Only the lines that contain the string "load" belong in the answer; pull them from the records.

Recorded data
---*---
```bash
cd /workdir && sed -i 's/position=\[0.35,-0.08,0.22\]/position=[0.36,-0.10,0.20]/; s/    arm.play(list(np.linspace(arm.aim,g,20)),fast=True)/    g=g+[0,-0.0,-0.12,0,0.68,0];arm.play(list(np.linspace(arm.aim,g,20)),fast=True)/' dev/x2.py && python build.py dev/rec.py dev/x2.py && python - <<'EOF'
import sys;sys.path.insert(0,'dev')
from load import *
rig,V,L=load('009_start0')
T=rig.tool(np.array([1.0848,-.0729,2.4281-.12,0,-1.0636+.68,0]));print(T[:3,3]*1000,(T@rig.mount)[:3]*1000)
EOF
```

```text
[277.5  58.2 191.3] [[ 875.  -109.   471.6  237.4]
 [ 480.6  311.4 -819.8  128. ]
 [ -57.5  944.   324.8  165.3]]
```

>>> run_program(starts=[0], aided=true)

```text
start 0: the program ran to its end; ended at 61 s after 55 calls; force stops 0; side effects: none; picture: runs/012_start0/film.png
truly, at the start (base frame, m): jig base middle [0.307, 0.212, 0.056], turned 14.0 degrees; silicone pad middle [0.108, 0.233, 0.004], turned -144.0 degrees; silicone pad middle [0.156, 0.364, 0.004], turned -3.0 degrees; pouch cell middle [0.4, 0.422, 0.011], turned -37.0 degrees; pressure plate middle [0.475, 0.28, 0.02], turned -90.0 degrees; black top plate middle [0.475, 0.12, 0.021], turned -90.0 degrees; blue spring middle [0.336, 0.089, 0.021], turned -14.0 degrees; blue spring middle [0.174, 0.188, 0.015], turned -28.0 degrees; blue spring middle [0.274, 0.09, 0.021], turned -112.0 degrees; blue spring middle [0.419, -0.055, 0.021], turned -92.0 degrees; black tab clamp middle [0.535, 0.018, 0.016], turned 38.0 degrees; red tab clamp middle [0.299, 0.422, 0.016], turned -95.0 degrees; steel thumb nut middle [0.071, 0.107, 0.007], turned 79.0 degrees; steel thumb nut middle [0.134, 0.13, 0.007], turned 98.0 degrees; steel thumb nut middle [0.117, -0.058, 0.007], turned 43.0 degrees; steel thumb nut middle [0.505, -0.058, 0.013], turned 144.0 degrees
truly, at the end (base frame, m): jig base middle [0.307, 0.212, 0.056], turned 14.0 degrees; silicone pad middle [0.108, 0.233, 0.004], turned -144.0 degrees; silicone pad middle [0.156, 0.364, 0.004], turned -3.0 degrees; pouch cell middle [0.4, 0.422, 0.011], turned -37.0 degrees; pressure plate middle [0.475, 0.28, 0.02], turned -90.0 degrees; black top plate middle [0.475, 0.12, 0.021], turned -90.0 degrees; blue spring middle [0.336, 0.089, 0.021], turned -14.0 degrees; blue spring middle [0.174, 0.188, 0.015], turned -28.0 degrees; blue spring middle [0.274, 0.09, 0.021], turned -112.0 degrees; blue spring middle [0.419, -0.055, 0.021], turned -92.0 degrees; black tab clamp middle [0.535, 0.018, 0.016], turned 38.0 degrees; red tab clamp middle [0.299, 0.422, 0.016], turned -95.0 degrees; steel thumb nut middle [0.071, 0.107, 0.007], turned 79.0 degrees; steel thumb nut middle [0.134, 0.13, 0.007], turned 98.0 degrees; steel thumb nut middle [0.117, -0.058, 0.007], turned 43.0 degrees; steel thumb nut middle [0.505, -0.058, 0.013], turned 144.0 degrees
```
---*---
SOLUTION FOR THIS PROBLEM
from load import *
rig,V,L=load('009_start0')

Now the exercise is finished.